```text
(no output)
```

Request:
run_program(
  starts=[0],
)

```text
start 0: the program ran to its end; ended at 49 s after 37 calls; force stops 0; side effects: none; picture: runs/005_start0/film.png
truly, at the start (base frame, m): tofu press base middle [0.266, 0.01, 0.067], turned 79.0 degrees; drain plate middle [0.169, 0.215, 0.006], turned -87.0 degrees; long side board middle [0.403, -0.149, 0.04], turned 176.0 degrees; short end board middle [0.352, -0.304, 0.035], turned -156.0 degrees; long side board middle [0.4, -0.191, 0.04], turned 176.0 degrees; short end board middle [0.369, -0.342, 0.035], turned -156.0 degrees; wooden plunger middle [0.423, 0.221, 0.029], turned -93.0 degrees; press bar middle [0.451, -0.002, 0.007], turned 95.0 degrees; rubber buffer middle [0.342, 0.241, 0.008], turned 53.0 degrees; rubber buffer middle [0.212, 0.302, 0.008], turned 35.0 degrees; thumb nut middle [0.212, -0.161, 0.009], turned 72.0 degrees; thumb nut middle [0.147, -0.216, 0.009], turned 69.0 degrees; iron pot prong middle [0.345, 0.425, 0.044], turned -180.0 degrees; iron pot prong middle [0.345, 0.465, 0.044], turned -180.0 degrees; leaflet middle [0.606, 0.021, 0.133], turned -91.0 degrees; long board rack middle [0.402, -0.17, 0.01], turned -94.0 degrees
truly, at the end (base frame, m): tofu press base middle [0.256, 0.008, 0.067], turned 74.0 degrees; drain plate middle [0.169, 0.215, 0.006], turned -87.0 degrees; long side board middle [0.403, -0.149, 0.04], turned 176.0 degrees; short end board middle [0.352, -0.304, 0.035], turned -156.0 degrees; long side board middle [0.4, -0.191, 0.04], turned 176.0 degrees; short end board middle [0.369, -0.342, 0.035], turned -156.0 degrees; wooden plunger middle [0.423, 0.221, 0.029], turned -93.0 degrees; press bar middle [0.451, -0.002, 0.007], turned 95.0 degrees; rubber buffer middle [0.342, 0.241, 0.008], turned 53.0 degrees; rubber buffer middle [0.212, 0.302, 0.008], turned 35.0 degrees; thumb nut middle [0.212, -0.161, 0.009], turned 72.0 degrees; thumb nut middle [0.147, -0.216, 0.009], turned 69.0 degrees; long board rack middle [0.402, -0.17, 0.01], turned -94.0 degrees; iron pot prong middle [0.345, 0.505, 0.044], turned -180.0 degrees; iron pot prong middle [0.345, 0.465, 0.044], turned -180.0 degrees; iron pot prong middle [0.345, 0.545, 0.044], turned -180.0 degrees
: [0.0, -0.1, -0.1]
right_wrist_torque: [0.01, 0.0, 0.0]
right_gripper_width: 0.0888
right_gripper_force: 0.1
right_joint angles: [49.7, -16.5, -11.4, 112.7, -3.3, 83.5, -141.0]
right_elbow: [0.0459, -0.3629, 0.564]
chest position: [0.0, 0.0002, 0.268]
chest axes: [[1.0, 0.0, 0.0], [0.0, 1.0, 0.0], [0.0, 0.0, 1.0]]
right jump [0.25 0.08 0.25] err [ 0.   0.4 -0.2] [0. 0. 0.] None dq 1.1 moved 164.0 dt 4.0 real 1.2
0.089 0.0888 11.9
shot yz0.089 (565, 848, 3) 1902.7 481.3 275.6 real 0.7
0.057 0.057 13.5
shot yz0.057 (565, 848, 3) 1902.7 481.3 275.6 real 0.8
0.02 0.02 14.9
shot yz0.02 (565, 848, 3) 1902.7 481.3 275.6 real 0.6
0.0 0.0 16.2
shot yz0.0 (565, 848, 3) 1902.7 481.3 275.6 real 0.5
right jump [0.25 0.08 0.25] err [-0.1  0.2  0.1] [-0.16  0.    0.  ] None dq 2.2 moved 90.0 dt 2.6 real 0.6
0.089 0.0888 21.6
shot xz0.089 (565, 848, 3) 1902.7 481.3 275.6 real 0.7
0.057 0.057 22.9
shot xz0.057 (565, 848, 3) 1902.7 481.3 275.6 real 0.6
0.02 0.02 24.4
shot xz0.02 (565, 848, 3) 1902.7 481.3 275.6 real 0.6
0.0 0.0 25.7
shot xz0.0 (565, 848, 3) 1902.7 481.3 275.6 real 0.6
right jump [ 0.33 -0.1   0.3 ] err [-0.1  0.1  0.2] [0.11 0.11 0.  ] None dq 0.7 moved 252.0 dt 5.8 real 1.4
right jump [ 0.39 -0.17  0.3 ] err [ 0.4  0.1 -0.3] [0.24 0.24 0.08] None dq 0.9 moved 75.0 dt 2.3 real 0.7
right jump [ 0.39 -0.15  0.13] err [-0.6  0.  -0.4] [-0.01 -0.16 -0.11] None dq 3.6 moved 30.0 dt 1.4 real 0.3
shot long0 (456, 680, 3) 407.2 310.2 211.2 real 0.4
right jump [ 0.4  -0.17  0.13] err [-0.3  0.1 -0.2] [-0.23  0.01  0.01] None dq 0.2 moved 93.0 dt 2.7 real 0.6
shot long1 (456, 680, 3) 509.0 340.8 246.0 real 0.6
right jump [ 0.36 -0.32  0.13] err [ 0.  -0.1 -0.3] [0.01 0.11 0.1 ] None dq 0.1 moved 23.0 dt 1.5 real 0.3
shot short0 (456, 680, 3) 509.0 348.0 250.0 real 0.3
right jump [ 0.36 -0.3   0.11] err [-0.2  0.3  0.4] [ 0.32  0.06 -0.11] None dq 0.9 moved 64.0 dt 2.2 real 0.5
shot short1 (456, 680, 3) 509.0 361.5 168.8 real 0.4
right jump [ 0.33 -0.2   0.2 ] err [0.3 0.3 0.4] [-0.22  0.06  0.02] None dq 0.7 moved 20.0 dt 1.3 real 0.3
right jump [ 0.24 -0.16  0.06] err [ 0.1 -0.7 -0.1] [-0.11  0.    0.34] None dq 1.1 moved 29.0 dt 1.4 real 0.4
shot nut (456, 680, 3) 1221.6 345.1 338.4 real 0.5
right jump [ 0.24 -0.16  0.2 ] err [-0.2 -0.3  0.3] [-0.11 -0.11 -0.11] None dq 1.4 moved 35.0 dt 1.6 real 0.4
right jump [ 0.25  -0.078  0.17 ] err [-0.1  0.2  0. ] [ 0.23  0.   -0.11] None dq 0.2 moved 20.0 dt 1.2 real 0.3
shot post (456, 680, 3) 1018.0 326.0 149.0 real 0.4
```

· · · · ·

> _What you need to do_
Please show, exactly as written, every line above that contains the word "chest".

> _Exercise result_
chest position: [0.0, 0.0002, 0.268]
chest axes: [[1.0, 0.0, 0.0], [0.0, 1.0, 0.0], [0.0, 0.0, 1.0]]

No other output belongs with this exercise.